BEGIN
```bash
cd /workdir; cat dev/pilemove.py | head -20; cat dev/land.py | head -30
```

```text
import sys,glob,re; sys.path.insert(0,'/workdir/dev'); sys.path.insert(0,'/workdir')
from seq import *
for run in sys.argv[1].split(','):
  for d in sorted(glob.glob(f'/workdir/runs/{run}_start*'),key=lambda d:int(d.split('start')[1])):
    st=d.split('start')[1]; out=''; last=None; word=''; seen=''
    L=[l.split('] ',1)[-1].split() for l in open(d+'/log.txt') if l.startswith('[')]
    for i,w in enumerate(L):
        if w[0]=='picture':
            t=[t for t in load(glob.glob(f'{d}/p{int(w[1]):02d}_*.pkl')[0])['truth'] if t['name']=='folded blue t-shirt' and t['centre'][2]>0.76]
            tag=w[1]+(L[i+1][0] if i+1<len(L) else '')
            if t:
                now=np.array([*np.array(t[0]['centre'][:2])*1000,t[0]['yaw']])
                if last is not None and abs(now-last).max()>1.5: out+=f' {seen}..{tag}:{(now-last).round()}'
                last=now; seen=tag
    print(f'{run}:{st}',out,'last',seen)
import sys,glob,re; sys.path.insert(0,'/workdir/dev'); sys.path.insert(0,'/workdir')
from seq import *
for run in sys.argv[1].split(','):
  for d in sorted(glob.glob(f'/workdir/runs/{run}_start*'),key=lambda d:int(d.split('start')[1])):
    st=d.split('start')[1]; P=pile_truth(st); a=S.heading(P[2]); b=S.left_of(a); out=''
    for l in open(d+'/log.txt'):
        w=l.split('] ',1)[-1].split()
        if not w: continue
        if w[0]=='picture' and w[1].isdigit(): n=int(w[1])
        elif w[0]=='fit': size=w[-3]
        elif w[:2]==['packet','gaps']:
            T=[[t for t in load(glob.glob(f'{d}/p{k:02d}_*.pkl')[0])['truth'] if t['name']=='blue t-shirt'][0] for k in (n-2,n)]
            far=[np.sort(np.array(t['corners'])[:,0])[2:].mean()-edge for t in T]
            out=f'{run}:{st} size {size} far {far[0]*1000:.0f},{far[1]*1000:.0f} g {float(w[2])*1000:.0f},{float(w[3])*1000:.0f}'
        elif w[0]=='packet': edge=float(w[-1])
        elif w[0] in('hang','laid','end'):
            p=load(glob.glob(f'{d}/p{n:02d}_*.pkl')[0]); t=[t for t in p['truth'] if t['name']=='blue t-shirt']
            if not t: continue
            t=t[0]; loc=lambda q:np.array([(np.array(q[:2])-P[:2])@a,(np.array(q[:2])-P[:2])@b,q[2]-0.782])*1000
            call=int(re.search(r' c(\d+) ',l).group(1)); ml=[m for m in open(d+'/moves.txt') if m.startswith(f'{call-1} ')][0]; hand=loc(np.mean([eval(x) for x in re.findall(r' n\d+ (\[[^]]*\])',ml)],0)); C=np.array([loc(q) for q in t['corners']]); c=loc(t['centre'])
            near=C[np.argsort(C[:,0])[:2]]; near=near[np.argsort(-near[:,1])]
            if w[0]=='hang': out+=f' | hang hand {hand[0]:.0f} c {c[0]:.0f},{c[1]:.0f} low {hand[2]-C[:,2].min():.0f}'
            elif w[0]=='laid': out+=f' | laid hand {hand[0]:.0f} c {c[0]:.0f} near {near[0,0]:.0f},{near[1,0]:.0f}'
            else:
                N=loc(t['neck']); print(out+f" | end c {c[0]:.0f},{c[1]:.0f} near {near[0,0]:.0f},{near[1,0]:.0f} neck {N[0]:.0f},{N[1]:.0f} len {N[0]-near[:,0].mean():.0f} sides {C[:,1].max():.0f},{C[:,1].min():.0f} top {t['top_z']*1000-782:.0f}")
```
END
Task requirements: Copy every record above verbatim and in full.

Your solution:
```bash
cd /workdir; cat dev/pilemove.py | head -20; cat dev/land.py | head -30
```

```text
import sys,glob,re; sys.path.insert(0,'/workdir/dev'); sys.path.insert(0,'/workdir')
from seq import *
for run in sys.argv[1].split(','):
  for d in sorted(glob.glob(f'/workdir/runs/{run}_start*'),key=lambda d:int(d.split('start')[1])):
    st=d.split('start')[1]; out=''; last=None; word=''; seen=''
    L=[l.split('] ',1)[-1].split() for l in open(d+'/log.txt') if l.startswith('[')]
    for i,w in enumerate(L):
        if w[0]=='picture':
            t=[t for t in load(glob.glob(f'{d}/p{int(w[1]):02d}_*.pkl')[0])['truth'] if t['name']=='folded blue t-shirt' and t['centre'][2]>0.76]
            tag=w[1]+(L[i+1][0] if i+1<len(L) else '')
            if t:
                now=np.array([*np.array(t[0]['centre'][:2])*1000,t[0]['yaw']])
                if last is not None and abs(now-last).max()>1.5: out+=f' {seen}..{tag}:{(now-last).round()}'
                last=now; seen=tag
    print(f'{run}:{st}',out,'last',seen)
import sys,glob,re; sys.path.insert(0,'/workdir/dev'); sys.path.insert(0,'/workdir')
from seq import *
for run in sys.argv[1].split(','):
  for d in sorted(glob.glob(f'/workdir/runs/{run}_start*'),key=lambda d:int(d.split('start')[1])):
    st=d.split('start')[1]; P=pile_truth(st); a=S.heading(P[2]); b=S.left_of(a); out=''
    for l in open(d+'/log.txt'):
        w=l.split('] ',1)[-1].split()
        if not w: continue
        if w[0]=='picture' and w[1].isdigit(): n=int(w[1])
        elif w[0]=='fit': size=w[-3]
        elif w[:2]==['packet','gaps']:
            T=[[t for t in load(glob.glob(f'{d}/p{k:02d}_*.pkl')[0])['truth'] if t['name']=='blue t-shirt'][0] for k in (n-2,n)]
            far=[np.sort(np.array(t['corners'])[:,0])[2:].mean()-edge for t in T]
            out=f'{run}:{st} size {size} far {far[0]*1000:.0f},{far[1]*1000:.0f} g {float(w[2])*1000:.0f},{float(w[3])*1000:.0f}'
        elif w[0]=='packet': edge=float(w[-1])
        elif w[0] in('hang','laid','end'):
            p=load(glob.glob(f'{d}/p{n:02d}_*.pkl')[0]); t=[t for t in p['truth'] if t['name']=='blue t-shirt']
            if not t: continue
            t=t[0]; loc=lambda q:np.array([(np.array(q[:2])-P[:2])@a,(np.array(q[:2])-P[:2])@b,q[2]-0.782])*1000
            call=int(re.search(r' c(\d+) ',l).group(1)); ml=[m for m in open(d+'/moves.txt') if m.startswith(f'{call-1} ')][0]; hand=loc(np.mean([eval(x) for x in re.findall(r' n\d+ (\[[^]]*\])',ml)],0)); C=np.array([loc(q) for q in t['corners']]); c=loc(t['centre'])
            near=C[np.argsort(C[:,0])[:2]]; near=near[np.argsort(-near[:,1])]
            if w[0]=='hang': out+=f' | hang hand {hand[0]:.0f} c {c[0]:.0f},{c[1]:.0f} low {hand[2]-C[:,2].min():.0f}'
            elif w[0]=='laid': out+=f' | laid hand {hand[0]:.0f} c {c[0]:.0f} near {near[0,0]:.0f},{near[1,0]:.0f}'
            else:
                N=loc(t['neck']); print(out+f" | end c {c[0]:.0f},{c[1]:.0f} near {near[0,0]:.0f},{near[1,0]:.0f} neck {N[0]:.0f},{N[1]:.0f} len {N[0]-near[:,0].mean():.0f} sides {C[:,1].max():.0f},{C[:,1].min():.0f} top {t['top_z']*1000-782:.0f}")
```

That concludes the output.